Wednesday, May 2, 2012

More, More, More.

More, more, more. More doctors, more testing, more possibilities. I'm sick of doctor appointments already. I think the only time I've ever had more was during pregnancy. I had to go to a neighboring city to see a FNP (family nurse practitioner I assume) since my PCP (primary care physician) is on "extended leave"*. They didn't have the last result (from the deprived sleep/drowsy EEG) but had access to the first and called and got the second. I'm assuming it was sent to my regular doctor. I'm still just as confused as ever.

Basically here's what I was told. It was negative for obstructive sleep apnea (apparently 5 or less (possibly even more) apnea episodes per hour is normal) however there WERE "abnormalities". Supposedly with my REM? And that's why they wanted to do the second? I don't get it. I wasn't told what kind of abnormalities just that there were some and there was a recommendation that I follow up with a neurologist "to rule out seizure disorders". Since it's not my thyroid or sleep apnea now they're saying that MAYBE I'm having seizures while I sleep?
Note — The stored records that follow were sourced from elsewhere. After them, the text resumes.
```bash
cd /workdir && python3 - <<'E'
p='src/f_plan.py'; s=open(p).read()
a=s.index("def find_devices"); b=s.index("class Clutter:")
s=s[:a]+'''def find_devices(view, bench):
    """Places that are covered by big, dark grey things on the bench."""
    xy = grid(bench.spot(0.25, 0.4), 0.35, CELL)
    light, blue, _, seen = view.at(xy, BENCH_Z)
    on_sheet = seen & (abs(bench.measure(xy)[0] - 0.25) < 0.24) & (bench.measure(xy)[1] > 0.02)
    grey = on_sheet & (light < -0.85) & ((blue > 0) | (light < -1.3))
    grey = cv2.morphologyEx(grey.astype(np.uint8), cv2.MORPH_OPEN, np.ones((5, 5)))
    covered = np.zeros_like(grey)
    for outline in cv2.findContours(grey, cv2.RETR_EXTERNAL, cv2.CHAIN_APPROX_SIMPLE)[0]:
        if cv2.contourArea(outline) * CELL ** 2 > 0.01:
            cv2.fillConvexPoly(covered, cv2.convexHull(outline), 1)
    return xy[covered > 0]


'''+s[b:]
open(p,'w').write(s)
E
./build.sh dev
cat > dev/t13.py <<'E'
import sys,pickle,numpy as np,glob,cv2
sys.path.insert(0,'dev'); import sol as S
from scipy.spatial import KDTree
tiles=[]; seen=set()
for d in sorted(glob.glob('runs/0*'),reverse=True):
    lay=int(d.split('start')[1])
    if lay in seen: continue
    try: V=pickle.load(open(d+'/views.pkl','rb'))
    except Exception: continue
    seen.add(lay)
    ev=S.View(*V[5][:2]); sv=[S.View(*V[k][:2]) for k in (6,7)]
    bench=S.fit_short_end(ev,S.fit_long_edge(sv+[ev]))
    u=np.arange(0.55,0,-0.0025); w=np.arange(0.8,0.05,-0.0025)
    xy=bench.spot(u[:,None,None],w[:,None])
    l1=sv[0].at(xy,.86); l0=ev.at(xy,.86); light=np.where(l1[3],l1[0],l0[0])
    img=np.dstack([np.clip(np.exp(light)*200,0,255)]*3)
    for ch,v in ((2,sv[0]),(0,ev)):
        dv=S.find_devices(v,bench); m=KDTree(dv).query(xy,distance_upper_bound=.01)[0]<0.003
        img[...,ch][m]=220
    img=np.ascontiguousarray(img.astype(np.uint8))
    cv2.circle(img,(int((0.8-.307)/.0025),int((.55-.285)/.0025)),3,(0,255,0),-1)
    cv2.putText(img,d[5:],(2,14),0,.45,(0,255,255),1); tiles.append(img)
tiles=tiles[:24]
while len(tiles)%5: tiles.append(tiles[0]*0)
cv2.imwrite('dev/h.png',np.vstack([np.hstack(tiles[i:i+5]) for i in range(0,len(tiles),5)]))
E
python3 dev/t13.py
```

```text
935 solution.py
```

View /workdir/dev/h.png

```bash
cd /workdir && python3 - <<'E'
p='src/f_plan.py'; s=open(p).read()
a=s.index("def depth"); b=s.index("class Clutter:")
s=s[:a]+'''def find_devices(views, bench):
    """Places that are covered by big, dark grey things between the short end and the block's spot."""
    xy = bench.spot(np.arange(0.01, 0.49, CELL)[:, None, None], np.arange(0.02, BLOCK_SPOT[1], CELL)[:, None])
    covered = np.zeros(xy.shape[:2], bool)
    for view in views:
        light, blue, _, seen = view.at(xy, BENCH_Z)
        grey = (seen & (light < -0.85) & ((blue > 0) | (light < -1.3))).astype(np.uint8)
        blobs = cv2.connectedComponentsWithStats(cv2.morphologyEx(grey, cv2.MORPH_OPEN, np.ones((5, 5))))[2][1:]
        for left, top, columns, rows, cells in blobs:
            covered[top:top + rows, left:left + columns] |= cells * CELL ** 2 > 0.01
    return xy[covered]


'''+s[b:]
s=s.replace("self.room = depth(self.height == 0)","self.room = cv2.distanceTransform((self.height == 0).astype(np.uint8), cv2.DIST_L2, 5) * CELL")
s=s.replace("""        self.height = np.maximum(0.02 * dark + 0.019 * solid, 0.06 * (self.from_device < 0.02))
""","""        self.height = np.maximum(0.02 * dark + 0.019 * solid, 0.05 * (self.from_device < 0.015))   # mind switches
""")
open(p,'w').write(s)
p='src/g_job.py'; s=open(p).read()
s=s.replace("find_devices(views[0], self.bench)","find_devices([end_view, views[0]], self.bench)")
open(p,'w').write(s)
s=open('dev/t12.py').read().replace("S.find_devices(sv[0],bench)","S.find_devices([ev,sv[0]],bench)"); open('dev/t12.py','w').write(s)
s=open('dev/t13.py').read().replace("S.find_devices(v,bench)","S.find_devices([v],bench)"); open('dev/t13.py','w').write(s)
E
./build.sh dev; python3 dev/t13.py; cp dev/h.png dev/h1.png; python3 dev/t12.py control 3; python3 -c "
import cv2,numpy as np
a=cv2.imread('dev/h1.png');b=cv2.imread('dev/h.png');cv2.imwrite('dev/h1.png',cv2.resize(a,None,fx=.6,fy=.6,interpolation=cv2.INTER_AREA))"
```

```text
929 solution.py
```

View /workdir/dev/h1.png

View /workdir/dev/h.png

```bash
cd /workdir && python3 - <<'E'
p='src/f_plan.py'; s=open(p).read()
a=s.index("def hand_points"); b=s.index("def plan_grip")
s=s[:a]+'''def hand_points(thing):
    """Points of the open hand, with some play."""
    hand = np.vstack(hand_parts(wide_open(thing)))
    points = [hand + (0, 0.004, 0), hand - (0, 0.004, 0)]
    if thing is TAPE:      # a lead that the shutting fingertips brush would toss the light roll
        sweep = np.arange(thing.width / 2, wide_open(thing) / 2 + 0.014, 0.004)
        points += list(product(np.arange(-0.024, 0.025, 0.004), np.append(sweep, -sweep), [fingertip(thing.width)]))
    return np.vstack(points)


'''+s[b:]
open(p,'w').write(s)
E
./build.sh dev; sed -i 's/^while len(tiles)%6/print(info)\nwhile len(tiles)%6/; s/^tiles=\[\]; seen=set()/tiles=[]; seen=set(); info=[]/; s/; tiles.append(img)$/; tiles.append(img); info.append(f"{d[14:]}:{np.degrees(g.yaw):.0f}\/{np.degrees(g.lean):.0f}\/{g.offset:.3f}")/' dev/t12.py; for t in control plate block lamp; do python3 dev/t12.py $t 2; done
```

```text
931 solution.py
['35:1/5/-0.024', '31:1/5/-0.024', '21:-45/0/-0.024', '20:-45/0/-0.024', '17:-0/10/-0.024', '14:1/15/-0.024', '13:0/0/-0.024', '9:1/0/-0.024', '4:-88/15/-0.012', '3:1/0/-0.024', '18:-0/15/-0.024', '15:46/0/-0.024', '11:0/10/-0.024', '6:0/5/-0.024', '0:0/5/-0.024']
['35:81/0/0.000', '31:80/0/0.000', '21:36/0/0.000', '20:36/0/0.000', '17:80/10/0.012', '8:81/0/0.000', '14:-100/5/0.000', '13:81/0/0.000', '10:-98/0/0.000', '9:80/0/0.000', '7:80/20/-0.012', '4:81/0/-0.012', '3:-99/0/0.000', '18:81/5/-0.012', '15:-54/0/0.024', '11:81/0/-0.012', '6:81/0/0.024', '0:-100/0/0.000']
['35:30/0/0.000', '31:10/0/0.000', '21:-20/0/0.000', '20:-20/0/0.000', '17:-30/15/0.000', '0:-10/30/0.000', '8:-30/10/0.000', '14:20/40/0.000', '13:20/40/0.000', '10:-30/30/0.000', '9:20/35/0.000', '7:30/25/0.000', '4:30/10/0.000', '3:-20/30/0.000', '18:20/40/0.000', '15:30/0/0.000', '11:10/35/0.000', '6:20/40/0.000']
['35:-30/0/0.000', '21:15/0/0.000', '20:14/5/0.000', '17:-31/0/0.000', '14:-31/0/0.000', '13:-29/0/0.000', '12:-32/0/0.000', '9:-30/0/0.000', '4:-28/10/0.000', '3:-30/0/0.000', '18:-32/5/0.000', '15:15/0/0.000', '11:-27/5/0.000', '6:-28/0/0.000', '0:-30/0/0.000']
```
I know I had some kind of test when I first started passing out I had minor testing that showed I wasn't seizing. Ironically it was an EEG that I fell asleep during. I'm assuming I'd been kept up the night before? I can't remember that part. I figure based on that I don't have seizures but it WAS 10 years ago and back then it was only 1 - 2 times per year I'd faint then I'd be fine for a while. Maybe they missed it (like everything else, ever). I'm thinking good thoughts though.

I asked the FNP if seizures were part of the autonomic nervous system and she said "Yes, absolutely." I don't think I have seizures but you never know. On the plus side, I DO have migraines so maybe s/he can help with that. Dr. M thinks the meds will help but assuming it's NOT caused by the NCS/Dysautonomia. I don't know when it'll be, they said they would call me with the appointment.

Ok it's taken me all day to write this much. JSmiley has a sty, poor baby. She doesn't act like it bothers her but it looks awful. :( Big Daddy bought me some movies and books to keep me company and for early mothers day. Then he also bought me a giant card and had SDiva and DCourtly sign along with him and he signed JSmiley's. SDiva had her first school "play". DCourtly has a dental appointment this month, she has a soft spot on a tooth (the step before cavity). JSmiley will be 11 months old REALLY soon. Hard to believe she's almost 1 year old. Anyway, later!